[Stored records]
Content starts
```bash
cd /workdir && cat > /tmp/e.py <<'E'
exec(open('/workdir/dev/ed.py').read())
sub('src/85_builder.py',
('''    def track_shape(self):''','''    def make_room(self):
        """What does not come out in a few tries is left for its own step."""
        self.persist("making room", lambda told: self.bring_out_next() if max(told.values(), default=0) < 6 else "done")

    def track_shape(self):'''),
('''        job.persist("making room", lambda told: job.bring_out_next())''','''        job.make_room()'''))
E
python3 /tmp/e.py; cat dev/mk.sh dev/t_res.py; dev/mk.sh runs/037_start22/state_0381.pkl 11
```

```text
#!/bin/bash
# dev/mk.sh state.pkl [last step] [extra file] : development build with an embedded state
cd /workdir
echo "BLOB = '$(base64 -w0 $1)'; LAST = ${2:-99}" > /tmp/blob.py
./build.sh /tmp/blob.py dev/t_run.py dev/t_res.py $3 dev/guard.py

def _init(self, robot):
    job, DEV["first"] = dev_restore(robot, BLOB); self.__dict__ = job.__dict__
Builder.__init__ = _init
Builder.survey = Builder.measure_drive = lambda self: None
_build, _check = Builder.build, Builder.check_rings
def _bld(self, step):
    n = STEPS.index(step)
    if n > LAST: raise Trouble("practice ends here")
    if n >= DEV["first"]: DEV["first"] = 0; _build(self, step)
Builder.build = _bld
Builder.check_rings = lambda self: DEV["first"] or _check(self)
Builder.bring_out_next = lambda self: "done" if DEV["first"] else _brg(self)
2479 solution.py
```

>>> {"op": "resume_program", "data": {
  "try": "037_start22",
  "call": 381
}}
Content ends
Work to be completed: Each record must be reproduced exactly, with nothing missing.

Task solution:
```bash
cd /workdir && cat > /tmp/e.py <<'E'
exec(open('/workdir/dev/ed.py').read())
sub('src/85_builder.py',
('''    def track_shape(self):''','''    def make_room(self):
        """What does not come out in a few tries is left for its own step."""
        self.persist("making room", lambda told: self.bring_out_next() if max(told.values(), default=0) < 6 else "done")

    def track_shape(self):'''),
('''        job.persist("making room", lambda told: job.bring_out_next())''','''        job.make_room()'''))
E
python3 /tmp/e.py; cat dev/mk.sh dev/t_res.py; dev/mk.sh runs/037_start22/state_0381.pkl 11
```

```text
#!/bin/bash
# dev/mk.sh state.pkl [last step] [extra file] : development build with an embedded state
cd /workdir
echo "BLOB = '$(base64 -w0 $1)'; LAST = ${2:-99}" > /tmp/blob.py
./build.sh /tmp/blob.py dev/t_run.py dev/t_res.py $3 dev/guard.py

def _init(self, robot):
    job, DEV["first"] = dev_restore(robot, BLOB); self.__dict__ = job.__dict__
Builder.__init__ = _init
Builder.survey = Builder.measure_drive = lambda self: None
_build, _check = Builder.build, Builder.check_rings
def _bld(self, step):
    n = STEPS.index(step)
    if n > LAST: raise Trouble("practice ends here")
    if n >= DEV["first"]: DEV["first"] = 0; _build(self, step)
Builder.build = _bld
Builder.check_rings = lambda self: DEV["first"] or _check(self)
Builder.bring_out_next = lambda self: "done" if DEV["first"] else _brg(self)
2479 solution.py
```

>>> {"op": "resume_program", "data": {
  "try": "037_start22",
  "call": 381
}}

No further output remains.